On this lovely Chacala morning I had breakfast at the little rooftop restaurant at Casa Pacifica. I guess it’s a sign of the times that it’s still open in May. Usually it’s closed before Semana Santa, late March or early April. But this year there are still visitors coming down to Chacala to visit, and often nowadays, to look for property in the area. Today at breakfast there were a couple who are purchasing a home in Chacalilla, a woman looking to see what was available, a younger retired man looking at Chacala for a longish stay, and a young family who are building a little place near the Chacalilla gate.
It’s actually kind of scary to me, but bound to happen, I guess. Chacala doesn’t have a lot of land that is available for purchase. And there are limitations on the land that is available. For example, most non-Mexicans can’t purchase land within 30 miles of the ocean or, I think, 100 miles of either border. Land can be purchased thru a bank trust or by establishing a Mexican corporation. There are lots of message boards and websites on the issues about buying land in Mexico. www.rollybrook.com is very good, and he has suggestions about other places to look for information.
Most the land immediately surrounding Chacala is either Federal or eijido land, which is generally not available for purchase by individuals. The center of Chacala has been regularized (changed from a squatter town to having regular lots with titles, etc). Those lots can be bought by foreigners, but only thru bank trusts. Or some illegal machincations like having your Mexican friend hold the title for you. There are also lots and houses in the gated community, Marina Chacala (which has a website). Very expensive and lovely. Susana Escobido, owner of Casa Pacifica, has been helping people find and purchase lots and houses in the Marina. And in Chacala too. Also, Rod, of Ayalos Realty (Sayulita), who lives in the Marina helps people with purchases there. They both have websites, etc.
I don’t why I am even writing about this, since it’s not to my advantage to have more people coming here and prices going up. Places that could be rented for $150/200USD last summer around now $250/300, because of demand, mainly. And landladies are reluctant to take monthly renters anyway, because they can make more in fewer nights with day-to-day renters.
Another worry is that Chacala will outgrow it’s very basic infrastructure quickly. Sewage and water delivery mainly. The electric and phone systems seem to be able to meet Chacala’s needs so far. But many people are afraid Chacala will have problems like Sayulita, where there are serious pollution problems caused by overdevelopment. These problems, that is, the level of pollution, is rarely discussed with tourists coming to Sayulita. Of course, one difference between Chacala and Sayulita is that Sayulita has a real river (sewage filled) running through it into the ocean, while Chacala has only an old (usually dried up lagoon) and a (normally) dried up creek bed running thru Mar de Jade. Into the ocean. Much less chance of surface pollution, although the problem of underground sewage pits under the restaurants and motels remains, and may or may not be addressed in the near future.

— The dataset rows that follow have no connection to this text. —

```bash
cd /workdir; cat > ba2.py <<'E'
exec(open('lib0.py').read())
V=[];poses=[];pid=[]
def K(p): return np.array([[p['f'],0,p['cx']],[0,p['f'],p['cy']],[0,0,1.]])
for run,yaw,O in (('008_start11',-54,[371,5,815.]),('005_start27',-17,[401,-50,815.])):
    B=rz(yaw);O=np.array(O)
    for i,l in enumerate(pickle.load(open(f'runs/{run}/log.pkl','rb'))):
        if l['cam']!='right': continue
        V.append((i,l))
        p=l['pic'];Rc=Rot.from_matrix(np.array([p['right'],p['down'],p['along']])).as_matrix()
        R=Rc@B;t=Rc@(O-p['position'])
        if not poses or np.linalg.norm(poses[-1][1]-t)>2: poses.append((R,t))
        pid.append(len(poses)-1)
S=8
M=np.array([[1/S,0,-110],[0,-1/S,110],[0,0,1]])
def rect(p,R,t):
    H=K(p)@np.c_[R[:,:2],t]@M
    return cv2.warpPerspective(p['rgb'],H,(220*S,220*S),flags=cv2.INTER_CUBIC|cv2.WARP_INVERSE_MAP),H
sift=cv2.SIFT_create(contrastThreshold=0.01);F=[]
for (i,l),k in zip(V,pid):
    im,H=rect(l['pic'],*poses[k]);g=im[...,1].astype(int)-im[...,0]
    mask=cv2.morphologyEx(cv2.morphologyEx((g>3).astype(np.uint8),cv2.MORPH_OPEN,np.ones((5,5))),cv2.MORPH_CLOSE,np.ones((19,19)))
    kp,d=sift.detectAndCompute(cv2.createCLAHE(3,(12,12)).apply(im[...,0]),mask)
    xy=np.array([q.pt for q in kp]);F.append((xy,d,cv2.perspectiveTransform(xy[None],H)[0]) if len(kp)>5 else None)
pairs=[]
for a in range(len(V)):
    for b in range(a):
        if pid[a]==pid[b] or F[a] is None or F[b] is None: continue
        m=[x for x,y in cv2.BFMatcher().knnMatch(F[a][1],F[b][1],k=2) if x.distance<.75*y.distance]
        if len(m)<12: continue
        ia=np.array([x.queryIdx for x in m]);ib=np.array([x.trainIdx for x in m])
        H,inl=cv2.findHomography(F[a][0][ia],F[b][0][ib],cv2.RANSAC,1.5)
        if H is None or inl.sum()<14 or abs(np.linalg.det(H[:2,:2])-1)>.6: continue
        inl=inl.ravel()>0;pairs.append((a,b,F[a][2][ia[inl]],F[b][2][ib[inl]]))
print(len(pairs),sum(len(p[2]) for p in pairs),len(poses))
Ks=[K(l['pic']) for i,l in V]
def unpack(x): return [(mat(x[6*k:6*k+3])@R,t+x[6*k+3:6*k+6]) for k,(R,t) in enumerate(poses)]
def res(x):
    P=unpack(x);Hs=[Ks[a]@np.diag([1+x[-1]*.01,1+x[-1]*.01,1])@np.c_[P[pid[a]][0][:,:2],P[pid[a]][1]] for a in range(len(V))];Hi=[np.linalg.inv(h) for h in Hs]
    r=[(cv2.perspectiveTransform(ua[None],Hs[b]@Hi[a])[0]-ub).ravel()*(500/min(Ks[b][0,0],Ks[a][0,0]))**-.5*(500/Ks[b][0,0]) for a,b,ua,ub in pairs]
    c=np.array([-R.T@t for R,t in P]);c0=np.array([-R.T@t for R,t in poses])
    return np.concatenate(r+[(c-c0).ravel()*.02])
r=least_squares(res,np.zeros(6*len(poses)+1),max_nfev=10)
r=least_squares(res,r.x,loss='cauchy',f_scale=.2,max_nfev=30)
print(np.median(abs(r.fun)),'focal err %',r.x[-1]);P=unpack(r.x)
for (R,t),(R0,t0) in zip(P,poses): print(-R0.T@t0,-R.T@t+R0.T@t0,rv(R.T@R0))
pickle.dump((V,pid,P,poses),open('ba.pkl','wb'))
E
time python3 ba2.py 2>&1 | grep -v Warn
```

Depressing. On a more cheerful note, some very nice people are choosing Chacala as a second home, or to live here. If they have to come to Chacala, I am glad it’s nice and interesting people who are coming. This has been a nice week for me. The end of the Semana Santa and May Day crowds (and trash), nice weather, as usual, and nice visitors.
I am expecting to move into my summer home (third year there) in the next few days, but don’t know for sure exactly which day. I have some people lined up to help me move my stuff. And some of it is staying here, at Esparanza’s. Like my wooden bed and maybe my fridge, which I won’t need this summer. I offered E my tent for a little private place for her this summer, but she said she would be afraid to sleep in a tent away from the house. But then she said she would think about it. I expect to come back to the beach in late October, but, of course, you never know. The beach is empty today, and there was not one camping, motor, car or truck anywhere along the beach. I think there are about 10 Habitant volunteers still in town, working in El Capomo, plus six or seven long-term visitors or residents from the US/Canadian and two yachts, and about eight visitors. A lot for May, considering the previous years, with almost no one visiting in May.
I am going swimming in a second, as soon as I close the computer down. The water is green and looks very tempting. And empty.